②ユニフォーム(一律価格)・ゲーム:すべての顧客向けに一律の価格をつけて最適化する
売り手は、価格を下げれば、数量は上がるがマージンは下がるというトレードオフを勘案しながら、最適化した一律の価格で、利益を最大化させることを狙う。
③コスト・ゲーム:コモディティ化した商品の市場で価格と連動した効率化を進める
コストに利益を上乗せしたコストベース型で価格設定する方法は、変動率が高く、いくつかの小規模サプライヤーが大口顧客をめぐって競い合う市場では有効である。売り手にとって必要なのは、最もコストが低く効率的な価格を実現するという共通目標に向けて、顧客とも協力しやすいプライシング・モデルをつくることだ。費用対効果の高い形で商品を調整することが最も重要になる。
④パワー・ゲーム:集中度が高い市場で、立場を理解した交渉を武器にバランスをとる
標準化された商品を扱い、少数の売り手が少数の顧客と交渉する市場では、大口取引を1つでも失えば、売り手は大打撃を受ける。このような市場構造でよく用いられるパワー・ゲームでは、売り手は競合各社に対して優位性があるかどうかを顧客別に理解することが極めて重要である。微妙なパワーバランスの中で価格と調和させられるプライシング・モデルにしなくてはならない。
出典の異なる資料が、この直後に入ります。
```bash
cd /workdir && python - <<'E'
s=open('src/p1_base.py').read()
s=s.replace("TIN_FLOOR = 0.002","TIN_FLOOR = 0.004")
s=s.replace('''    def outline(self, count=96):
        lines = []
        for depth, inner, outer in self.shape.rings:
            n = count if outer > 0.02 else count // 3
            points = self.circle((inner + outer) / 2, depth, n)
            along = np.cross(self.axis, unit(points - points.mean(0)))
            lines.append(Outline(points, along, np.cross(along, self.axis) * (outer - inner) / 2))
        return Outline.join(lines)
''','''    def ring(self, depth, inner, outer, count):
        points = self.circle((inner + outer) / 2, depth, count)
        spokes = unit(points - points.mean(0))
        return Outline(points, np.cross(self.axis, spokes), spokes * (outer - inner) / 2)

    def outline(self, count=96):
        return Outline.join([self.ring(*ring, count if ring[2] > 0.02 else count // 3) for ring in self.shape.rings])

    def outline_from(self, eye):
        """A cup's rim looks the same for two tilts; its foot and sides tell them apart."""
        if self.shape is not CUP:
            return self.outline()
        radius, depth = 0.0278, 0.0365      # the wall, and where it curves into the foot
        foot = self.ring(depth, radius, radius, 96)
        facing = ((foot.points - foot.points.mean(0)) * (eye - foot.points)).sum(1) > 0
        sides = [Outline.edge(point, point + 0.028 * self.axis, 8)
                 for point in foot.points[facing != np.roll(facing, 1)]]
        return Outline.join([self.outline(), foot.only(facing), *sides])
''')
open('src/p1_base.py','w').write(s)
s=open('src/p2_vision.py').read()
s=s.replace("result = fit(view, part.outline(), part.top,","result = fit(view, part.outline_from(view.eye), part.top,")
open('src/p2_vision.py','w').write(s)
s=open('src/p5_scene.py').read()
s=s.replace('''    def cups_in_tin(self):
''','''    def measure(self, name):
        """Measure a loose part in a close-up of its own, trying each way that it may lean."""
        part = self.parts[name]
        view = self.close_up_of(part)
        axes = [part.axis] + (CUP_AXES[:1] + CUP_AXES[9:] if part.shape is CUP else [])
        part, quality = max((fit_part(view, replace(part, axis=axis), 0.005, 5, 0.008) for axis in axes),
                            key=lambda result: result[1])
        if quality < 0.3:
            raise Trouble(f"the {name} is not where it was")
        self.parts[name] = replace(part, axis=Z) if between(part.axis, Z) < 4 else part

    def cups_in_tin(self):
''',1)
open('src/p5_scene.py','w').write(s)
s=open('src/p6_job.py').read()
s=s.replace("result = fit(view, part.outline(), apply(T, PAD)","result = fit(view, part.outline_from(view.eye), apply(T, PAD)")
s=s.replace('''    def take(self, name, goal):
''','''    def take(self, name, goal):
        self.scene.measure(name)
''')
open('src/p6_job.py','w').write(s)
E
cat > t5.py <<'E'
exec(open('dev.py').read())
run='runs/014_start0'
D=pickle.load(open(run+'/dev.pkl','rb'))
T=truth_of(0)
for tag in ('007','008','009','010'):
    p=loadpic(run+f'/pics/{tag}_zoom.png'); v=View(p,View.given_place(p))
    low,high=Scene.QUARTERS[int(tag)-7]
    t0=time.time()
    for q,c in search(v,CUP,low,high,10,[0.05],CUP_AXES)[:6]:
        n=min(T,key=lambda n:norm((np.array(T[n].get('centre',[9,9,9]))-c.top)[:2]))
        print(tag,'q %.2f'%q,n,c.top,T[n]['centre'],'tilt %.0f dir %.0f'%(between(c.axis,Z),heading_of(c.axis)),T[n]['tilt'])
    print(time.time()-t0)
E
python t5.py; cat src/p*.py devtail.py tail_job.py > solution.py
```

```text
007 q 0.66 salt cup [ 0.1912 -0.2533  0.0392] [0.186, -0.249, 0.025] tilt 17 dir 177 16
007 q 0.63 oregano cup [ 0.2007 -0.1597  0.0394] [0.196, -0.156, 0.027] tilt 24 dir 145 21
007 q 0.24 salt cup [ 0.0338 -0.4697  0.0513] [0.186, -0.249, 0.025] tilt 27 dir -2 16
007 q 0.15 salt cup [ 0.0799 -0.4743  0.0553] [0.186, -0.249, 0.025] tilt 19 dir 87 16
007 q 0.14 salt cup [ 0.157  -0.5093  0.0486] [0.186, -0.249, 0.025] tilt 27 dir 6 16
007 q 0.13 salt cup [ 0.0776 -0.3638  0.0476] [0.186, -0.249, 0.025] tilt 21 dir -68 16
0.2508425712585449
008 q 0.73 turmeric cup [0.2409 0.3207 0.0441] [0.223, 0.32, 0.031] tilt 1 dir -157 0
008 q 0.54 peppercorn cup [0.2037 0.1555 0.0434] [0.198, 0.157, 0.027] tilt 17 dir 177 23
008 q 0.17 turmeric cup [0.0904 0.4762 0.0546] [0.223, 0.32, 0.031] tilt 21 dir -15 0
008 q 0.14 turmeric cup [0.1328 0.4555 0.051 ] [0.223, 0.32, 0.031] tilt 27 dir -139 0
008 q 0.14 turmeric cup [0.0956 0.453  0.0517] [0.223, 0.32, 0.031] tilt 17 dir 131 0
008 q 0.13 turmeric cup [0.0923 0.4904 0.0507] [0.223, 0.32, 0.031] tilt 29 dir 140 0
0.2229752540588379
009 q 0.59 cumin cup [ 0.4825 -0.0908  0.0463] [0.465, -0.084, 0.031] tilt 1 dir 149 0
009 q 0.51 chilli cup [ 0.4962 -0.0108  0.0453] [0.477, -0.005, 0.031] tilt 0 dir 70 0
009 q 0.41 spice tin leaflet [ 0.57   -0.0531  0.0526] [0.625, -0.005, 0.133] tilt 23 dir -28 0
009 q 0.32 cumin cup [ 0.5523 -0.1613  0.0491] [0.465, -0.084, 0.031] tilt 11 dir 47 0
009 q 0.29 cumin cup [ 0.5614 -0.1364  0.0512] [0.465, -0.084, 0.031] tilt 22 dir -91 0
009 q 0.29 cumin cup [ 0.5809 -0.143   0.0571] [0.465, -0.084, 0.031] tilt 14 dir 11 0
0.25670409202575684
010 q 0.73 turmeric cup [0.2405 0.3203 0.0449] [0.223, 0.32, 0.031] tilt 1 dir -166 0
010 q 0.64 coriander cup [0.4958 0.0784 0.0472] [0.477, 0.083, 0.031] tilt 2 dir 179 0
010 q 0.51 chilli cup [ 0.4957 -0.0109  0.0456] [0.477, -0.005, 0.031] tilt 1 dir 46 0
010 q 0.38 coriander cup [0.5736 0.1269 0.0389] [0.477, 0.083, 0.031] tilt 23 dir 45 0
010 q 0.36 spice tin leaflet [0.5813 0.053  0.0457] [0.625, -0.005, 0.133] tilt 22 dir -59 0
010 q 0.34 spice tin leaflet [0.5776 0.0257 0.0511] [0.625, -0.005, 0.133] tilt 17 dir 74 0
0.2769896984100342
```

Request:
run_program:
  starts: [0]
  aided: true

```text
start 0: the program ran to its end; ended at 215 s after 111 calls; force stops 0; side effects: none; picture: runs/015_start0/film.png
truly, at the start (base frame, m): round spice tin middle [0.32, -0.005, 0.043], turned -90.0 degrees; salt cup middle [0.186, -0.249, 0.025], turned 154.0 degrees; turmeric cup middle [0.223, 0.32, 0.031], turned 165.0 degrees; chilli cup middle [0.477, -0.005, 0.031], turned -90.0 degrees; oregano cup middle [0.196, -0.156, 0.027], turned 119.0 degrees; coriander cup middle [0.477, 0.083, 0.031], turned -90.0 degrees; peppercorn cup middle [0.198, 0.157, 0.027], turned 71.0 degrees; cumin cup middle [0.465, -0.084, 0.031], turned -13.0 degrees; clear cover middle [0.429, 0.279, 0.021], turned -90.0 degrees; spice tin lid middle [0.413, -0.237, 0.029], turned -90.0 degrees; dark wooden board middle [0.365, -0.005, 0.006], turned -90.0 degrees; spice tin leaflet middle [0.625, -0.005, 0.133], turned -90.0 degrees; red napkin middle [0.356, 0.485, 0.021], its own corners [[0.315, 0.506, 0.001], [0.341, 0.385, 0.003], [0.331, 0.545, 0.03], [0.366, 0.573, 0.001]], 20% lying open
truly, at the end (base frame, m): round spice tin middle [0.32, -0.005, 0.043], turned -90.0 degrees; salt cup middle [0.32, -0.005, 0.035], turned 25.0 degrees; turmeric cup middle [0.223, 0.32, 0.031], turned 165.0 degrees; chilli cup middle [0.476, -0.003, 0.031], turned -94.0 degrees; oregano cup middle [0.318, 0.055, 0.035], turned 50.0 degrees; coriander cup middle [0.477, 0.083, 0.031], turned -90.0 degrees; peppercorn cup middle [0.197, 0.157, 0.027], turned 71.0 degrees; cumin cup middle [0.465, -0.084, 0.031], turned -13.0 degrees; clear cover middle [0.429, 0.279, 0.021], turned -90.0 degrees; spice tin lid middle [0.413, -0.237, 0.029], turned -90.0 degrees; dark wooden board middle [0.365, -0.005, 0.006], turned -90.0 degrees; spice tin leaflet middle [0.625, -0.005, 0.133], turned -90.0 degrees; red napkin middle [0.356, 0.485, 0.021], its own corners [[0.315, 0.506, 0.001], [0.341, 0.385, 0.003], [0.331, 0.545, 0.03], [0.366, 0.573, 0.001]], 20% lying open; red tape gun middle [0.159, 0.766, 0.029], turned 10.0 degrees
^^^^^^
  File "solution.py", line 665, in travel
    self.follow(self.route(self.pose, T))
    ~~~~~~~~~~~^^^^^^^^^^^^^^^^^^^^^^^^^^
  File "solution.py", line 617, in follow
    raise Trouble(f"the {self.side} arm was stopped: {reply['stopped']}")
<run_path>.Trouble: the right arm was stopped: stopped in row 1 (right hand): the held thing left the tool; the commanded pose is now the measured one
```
⑤カスタマイズ・ゲーム:競合を見ながら、商品・サービスと値引きをカスタマイズする
数百や数千もの顧客に一握りのサプライヤーが商品・サービスを販売している業界では、中核となる商品・サービスの内容が大体同じでも、交渉条件や補足的なもので、各取引に独自性を出すことができる。ユニフォーム・ゲームとは正反対で、価格は全く統一されていない。この場合には、個々の顧客に対する値引きが価格の違いをつくる主な手段となる。
⑥チョイス(選択肢)・ゲーム:セグメント化された商品・サービスで顧客行動を形成する
数社が多様な商品・サービスを幅広い価格で提供している市場では、個々の価格そのものよりも、各商品・サービスが他と比べてどう違うかが重要になる。機能面だけでなく情緒的な側面も含めた商品・サービスの提供の仕方が顧客の選択に影響する。つまり、価格設定の正確さよりも、行動バイアスがはるかに結果を左右する。適切な品揃えをすることが、リピーターが段階的にアップグレードし、より利益率の高い選択肢をとる動機づけとなる。
⑦ダイナミック・ゲーム:リアルタイムの動きに基づいて価格を変動させて管理する
需要が変動するが、キャパシティは固定化されていて、限界費用が低く、時間とともに競合品の価格も絶えず変化する場合、価格設定はダイナミックになりうる。この場合、様々なデータを高頻度で取得し、分析処理し、あらゆる時点でそれぞれの顧客に最適な価格を割り出すためのテクノロジーが重要となる。
自社の状況にすぐに切り貼りできる汎用的なプライシング戦略は存在しない。7つのプライシング・ゲームのどれを選ぶかは、プライシング戦略を策定する場合に検討しなければならない。適切なプライシング・ゲームを選び、実行するためには、六角形の基盤となっているレイヤー構造についても理解する必要がある。
- レイヤー1:情報源(コスト・競合・価値)
- レイヤー2:経済的視点(価格弾力性、価格区分、ゲーム理論、需要と供給)
- レイヤー3:市場特性(買い手と売り手の集中度、顧客ニーズの多様性などの組み合わせ)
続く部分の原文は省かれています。